Ogni anno, 5.187 milioni di euro di accantonamenti da quote TFR
dei dipendenti privati sono diretti a forme di pensione complementare; una
cifra che rappresenta il 43,5% di tutti i flussi verso il sistema previdenziale
integrativo del 2013, che sono stati 11.913 milioni; la percentuale sale al
63,4% (2.733 milioni su totali 4.308 milioni) per i fondi pensione negoziali,
che da soli hanno assorbito il 36,2% dei flussi dell’anno.
Una eventuale misura
– come quella sottoposta dal governo in carica – che indirizzi l’accantonamento
annuo del TFR verso la “busta paga”, anche parzialmente, avrebbe impatti
negativi sull’intero sistema della previdenza complementare: un settore che si
vuole, da anni, favorire (a parole, che non costano nulla, e crescono come funghi velenosi), ma che avanza a passi lenti, per cui una misura come
quella immaginata dal governo avrebbe l’effetto di uno “stop” forse definitivo,
se solo si osserva che dal 2007 i lavoratori che hanno aderito al conferimento
tacito del TFR ai fondi complementari sono stati 231.000, l’8% dei nuovi
iscritti (dipendenti del settore privato) e solo il 3,7% dei 6.200.000 iscritti
totali alle forme pensionistiche complementari.

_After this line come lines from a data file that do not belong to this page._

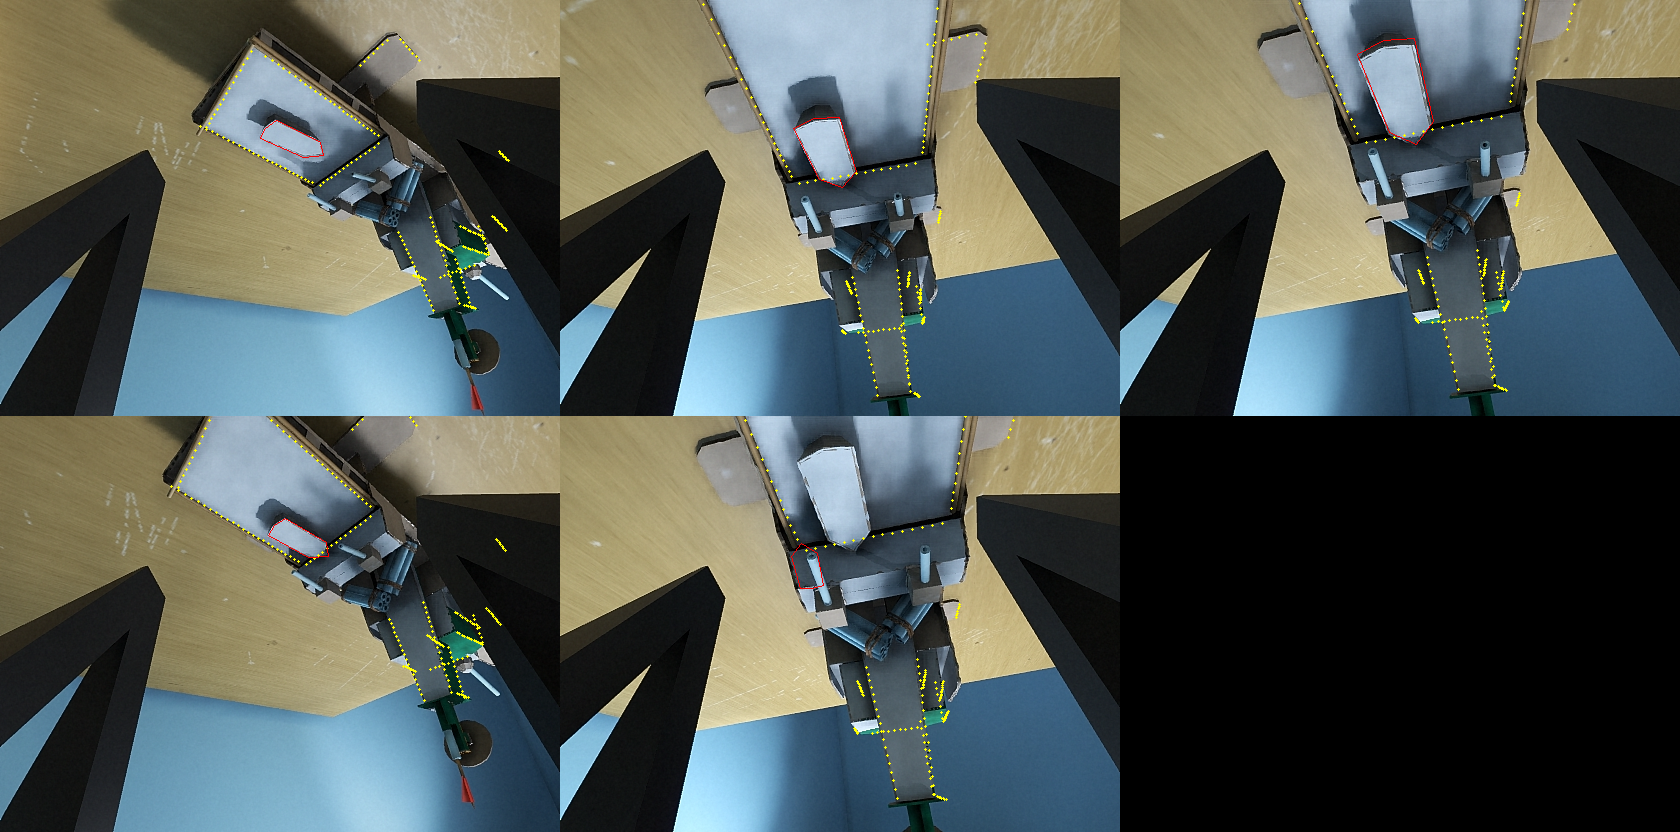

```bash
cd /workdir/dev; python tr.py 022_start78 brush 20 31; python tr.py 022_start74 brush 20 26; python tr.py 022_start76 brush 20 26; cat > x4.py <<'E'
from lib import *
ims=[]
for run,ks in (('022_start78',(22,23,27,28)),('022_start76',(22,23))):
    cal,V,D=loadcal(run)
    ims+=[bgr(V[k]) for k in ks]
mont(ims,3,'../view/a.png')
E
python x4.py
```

Come da troppo tempo accade nel
paese, la coperta è corta: tiri da una parte, si scopre dall’altra.
La impreparazione (parente prossima dell'ignoranza) dei tecnici al governo rischia di sfornare un'altra bestialità che avrà conseguenze per i decenni a venire (se arriveranno). Nella frenesia di raccogliere la debole legna troppo fresca del consenso a breve, si tagliano le radici di alberi in formazione.